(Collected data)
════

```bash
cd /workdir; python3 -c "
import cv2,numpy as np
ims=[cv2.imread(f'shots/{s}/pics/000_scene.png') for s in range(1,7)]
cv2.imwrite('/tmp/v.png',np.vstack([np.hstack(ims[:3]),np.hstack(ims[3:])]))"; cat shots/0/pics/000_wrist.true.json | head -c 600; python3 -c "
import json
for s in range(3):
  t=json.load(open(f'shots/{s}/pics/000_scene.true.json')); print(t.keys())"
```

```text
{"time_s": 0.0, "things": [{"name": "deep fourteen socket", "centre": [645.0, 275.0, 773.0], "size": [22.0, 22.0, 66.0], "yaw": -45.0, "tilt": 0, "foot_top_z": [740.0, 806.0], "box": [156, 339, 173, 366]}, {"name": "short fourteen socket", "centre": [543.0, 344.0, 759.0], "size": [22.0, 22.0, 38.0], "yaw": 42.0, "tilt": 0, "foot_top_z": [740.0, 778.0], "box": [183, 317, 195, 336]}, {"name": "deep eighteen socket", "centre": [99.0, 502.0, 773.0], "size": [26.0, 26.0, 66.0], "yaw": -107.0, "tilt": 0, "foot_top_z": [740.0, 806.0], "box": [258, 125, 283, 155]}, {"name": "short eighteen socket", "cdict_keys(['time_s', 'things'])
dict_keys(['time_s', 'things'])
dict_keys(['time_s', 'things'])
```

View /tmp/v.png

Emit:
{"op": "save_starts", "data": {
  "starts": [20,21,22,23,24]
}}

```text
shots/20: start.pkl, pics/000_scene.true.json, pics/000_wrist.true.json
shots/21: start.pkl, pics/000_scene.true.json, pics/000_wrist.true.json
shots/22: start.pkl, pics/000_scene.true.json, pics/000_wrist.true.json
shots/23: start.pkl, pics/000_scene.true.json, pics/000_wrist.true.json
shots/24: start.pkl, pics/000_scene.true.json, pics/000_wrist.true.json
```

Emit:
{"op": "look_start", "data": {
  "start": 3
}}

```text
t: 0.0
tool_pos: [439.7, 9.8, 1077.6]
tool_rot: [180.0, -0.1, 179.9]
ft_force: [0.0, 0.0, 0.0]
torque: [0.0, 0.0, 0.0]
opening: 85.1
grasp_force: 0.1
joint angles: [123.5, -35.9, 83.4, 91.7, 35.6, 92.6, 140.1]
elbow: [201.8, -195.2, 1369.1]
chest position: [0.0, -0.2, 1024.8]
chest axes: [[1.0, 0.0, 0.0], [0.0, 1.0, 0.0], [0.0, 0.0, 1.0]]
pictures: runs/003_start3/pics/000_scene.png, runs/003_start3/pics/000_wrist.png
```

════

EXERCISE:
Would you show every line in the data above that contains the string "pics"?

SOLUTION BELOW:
ims=[cv2.imread(f'shots/{s}/pics/000_scene.png') for s in range(1,7)]
cv2.imwrite('/tmp/v.png',np.vstack([np.hstack(ims[:3]),np.hstack(ims[3:])]))"; cat shots/0/pics/000_wrist.true.json | head -c 600; python3 -c "
  t=json.load(open(f'shots/{s}/pics/000_scene.true.json')); print(t.keys())"
shots/20: start.pkl, pics/000_scene.true.json, pics/000_wrist.true.json
shots/21: start.pkl, pics/000_scene.true.json, pics/000_wrist.true.json
shots/22: start.pkl, pics/000_scene.true.json, pics/000_wrist.true.json
shots/23: start.pkl, pics/000_scene.true.json, pics/000_wrist.true.json
shots/24: start.pkl, pics/000_scene.true.json, pics/000_wrist.true.json
pictures: runs/003_start3/pics/000_scene.png, runs/003_start3/pics/000_wrist.png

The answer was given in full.